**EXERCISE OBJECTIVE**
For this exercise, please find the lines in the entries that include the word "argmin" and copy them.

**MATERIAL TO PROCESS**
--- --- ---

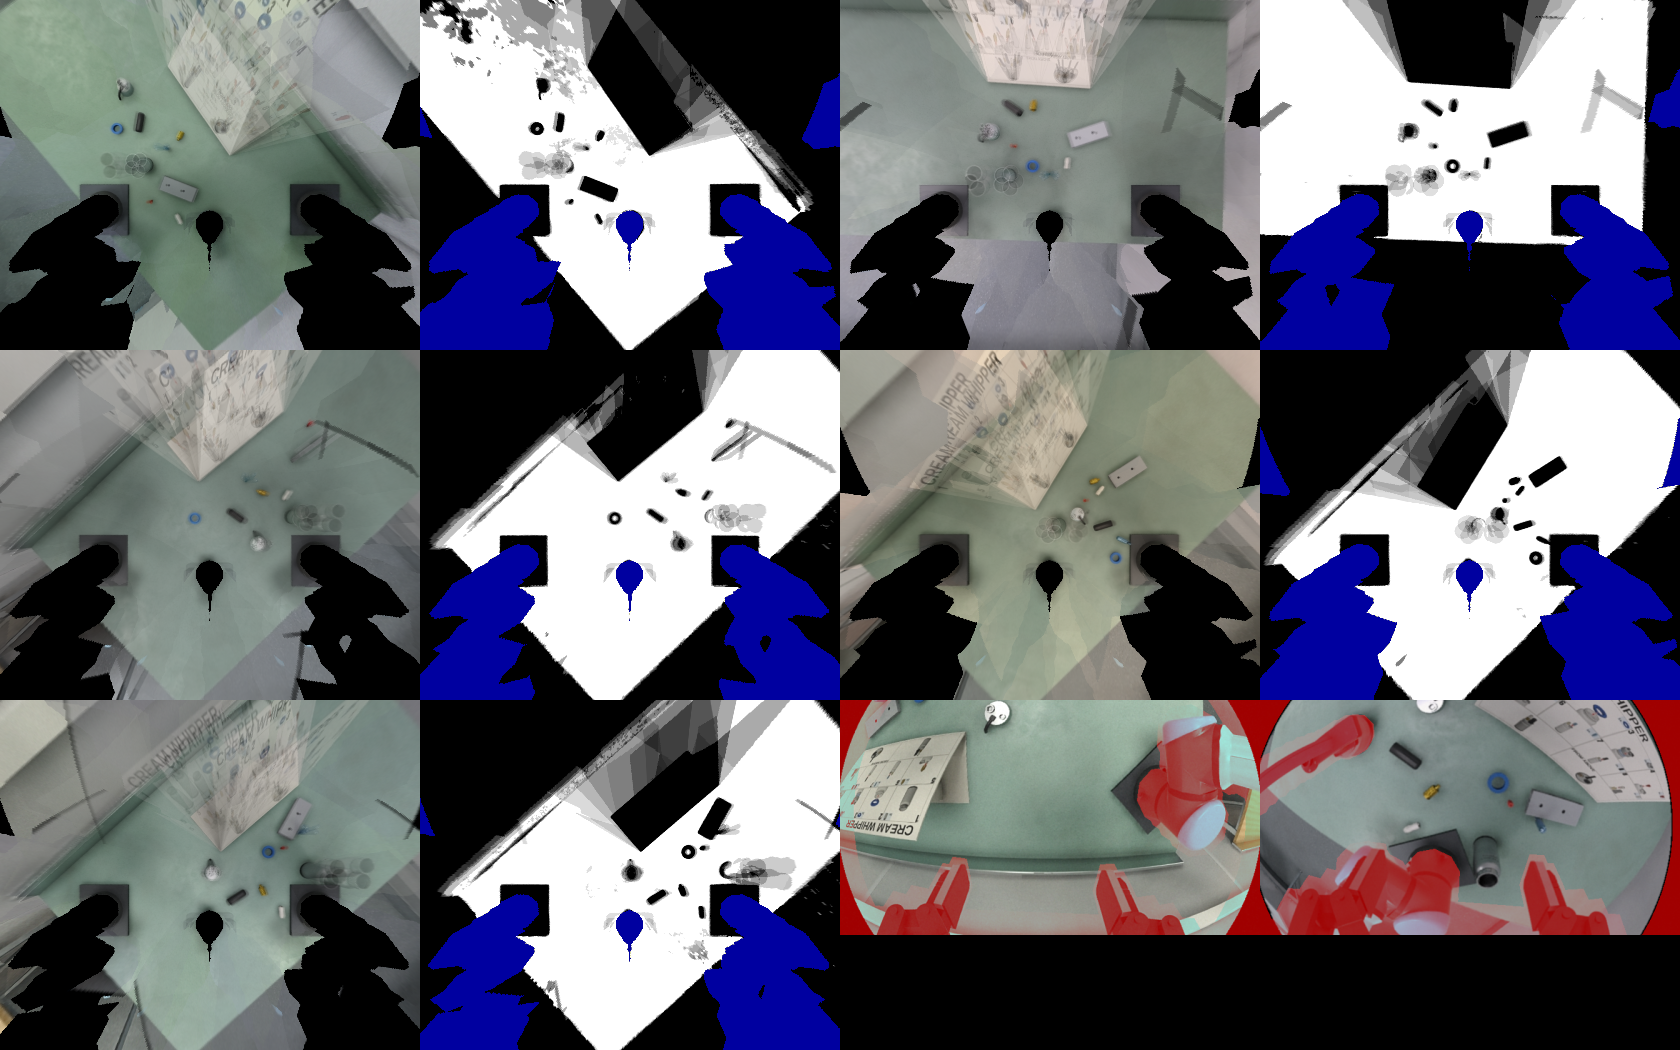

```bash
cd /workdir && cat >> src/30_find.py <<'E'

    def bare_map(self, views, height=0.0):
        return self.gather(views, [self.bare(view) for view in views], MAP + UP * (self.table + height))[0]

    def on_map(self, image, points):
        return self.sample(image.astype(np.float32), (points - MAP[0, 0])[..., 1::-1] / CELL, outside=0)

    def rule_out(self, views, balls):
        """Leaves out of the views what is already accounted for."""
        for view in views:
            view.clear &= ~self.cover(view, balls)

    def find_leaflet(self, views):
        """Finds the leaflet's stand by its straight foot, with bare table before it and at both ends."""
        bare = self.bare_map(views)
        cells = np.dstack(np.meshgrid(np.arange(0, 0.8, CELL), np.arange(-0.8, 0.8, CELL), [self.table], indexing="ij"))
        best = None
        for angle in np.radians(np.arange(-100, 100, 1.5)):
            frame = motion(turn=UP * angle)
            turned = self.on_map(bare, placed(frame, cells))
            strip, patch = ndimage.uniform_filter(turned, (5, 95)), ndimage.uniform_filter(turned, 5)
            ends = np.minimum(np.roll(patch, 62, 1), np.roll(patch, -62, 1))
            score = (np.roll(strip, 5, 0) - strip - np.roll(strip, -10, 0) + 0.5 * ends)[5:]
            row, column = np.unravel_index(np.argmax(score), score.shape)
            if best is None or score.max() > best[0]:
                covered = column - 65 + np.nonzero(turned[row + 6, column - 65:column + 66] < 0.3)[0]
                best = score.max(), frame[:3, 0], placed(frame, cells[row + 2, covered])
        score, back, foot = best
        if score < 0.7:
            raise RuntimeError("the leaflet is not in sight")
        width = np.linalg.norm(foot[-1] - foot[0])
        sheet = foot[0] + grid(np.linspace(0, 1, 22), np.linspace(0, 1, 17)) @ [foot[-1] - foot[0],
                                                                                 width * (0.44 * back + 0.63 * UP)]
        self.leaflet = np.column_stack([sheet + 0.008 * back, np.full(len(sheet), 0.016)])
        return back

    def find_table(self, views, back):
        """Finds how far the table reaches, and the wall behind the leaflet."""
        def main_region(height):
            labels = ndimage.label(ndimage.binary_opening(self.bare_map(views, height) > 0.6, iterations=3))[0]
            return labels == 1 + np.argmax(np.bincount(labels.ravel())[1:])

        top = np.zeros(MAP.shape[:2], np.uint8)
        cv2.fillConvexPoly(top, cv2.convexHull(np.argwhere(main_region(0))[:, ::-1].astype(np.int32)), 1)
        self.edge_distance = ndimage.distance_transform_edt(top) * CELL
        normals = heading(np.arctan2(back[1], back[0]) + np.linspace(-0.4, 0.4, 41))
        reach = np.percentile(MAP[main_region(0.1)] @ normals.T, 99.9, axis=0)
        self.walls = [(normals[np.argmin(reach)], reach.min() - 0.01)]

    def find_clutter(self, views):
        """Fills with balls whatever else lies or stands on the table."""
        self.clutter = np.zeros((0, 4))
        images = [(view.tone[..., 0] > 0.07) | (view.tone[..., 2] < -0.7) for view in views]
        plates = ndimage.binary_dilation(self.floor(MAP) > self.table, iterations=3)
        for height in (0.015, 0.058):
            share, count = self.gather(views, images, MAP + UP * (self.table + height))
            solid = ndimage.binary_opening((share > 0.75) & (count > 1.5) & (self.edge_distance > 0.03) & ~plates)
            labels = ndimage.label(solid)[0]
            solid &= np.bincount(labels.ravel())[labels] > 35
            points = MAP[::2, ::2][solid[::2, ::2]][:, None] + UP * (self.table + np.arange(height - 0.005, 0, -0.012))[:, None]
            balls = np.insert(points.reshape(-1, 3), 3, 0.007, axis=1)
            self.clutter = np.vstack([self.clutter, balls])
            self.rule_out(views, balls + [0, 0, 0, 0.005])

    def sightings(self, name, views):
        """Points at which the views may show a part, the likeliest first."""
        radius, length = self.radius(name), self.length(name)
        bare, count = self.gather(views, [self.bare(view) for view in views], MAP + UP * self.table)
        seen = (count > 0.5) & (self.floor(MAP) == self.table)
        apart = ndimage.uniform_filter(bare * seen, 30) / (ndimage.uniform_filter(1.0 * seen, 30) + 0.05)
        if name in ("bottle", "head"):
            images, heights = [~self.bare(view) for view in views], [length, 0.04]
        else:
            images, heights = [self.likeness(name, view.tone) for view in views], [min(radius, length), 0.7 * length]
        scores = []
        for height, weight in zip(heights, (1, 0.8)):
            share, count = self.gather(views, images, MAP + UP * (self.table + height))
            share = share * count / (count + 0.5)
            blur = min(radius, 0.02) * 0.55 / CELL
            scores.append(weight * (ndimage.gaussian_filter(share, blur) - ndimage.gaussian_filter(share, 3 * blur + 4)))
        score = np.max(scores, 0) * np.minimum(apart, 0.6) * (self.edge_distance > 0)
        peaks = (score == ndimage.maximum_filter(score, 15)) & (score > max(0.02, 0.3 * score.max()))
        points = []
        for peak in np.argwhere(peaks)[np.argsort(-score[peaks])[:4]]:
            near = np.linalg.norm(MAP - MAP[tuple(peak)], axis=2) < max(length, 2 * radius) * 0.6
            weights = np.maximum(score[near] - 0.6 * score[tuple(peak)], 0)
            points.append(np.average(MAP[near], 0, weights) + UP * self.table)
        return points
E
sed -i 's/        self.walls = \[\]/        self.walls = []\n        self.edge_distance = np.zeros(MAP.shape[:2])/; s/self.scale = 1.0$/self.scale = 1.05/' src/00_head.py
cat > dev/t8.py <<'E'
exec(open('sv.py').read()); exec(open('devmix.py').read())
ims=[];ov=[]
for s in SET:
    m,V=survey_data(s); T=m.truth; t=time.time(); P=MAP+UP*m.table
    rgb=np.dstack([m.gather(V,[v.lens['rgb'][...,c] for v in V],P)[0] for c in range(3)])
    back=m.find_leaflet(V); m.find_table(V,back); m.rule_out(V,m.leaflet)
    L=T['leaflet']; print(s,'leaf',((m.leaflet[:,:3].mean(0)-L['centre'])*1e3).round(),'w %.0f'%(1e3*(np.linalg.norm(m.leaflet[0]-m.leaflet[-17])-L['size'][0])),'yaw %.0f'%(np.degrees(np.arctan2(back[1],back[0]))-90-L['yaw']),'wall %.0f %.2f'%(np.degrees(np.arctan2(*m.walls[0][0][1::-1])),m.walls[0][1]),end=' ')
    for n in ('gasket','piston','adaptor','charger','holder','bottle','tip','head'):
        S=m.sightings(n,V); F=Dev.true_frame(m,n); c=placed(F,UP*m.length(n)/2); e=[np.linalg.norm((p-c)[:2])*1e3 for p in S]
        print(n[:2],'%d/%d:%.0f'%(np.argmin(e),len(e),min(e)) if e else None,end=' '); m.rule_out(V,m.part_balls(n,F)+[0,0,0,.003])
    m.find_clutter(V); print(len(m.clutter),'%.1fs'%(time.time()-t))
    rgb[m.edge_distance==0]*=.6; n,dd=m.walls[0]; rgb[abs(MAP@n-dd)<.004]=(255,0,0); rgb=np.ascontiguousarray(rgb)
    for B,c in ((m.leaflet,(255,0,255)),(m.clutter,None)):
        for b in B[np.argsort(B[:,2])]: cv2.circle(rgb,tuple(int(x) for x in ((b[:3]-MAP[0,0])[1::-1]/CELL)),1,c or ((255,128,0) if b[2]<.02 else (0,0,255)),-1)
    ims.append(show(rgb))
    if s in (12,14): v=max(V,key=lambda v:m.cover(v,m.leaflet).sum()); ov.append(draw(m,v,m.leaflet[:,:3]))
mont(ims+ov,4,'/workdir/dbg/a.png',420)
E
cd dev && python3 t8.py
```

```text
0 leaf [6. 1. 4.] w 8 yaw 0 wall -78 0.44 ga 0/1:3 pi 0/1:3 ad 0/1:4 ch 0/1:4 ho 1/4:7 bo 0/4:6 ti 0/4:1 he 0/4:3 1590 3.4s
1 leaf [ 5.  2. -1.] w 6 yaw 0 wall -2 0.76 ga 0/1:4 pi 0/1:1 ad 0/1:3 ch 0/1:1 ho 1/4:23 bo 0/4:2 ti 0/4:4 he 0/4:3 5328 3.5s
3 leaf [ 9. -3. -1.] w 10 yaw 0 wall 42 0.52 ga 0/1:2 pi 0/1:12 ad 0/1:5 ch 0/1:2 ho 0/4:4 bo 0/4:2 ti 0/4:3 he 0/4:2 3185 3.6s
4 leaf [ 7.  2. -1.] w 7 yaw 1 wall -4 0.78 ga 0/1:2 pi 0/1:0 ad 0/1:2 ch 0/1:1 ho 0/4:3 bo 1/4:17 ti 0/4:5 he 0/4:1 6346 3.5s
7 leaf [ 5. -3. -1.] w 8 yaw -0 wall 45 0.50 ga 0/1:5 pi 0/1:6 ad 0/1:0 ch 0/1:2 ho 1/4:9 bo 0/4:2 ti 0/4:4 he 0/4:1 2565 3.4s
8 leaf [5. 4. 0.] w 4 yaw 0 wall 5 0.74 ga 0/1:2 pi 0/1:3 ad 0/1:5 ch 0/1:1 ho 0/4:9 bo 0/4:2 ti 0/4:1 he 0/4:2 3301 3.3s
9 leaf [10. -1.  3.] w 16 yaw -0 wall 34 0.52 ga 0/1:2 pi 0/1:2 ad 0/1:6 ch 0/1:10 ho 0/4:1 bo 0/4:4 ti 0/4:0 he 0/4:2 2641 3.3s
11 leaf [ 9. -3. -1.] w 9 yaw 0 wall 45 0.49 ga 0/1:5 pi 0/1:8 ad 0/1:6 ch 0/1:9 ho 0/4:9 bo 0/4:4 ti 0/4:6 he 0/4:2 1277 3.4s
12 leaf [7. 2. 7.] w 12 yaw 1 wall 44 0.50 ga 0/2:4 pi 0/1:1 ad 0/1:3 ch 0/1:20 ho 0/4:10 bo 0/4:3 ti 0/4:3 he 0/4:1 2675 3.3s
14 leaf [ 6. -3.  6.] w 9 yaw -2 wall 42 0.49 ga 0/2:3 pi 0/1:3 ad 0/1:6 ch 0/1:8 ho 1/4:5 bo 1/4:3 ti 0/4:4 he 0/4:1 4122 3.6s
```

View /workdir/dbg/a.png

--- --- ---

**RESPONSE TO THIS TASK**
        self.walls = [(normals[np.argmin(reach)], reach.min() - 0.01)]
        print(n[:2],'%d/%d:%.0f'%(np.argmin(e),len(e),min(e)) if e else None,end=' '); m.rule_out(V,m.part_balls(n,F)+[0,0,0,.003])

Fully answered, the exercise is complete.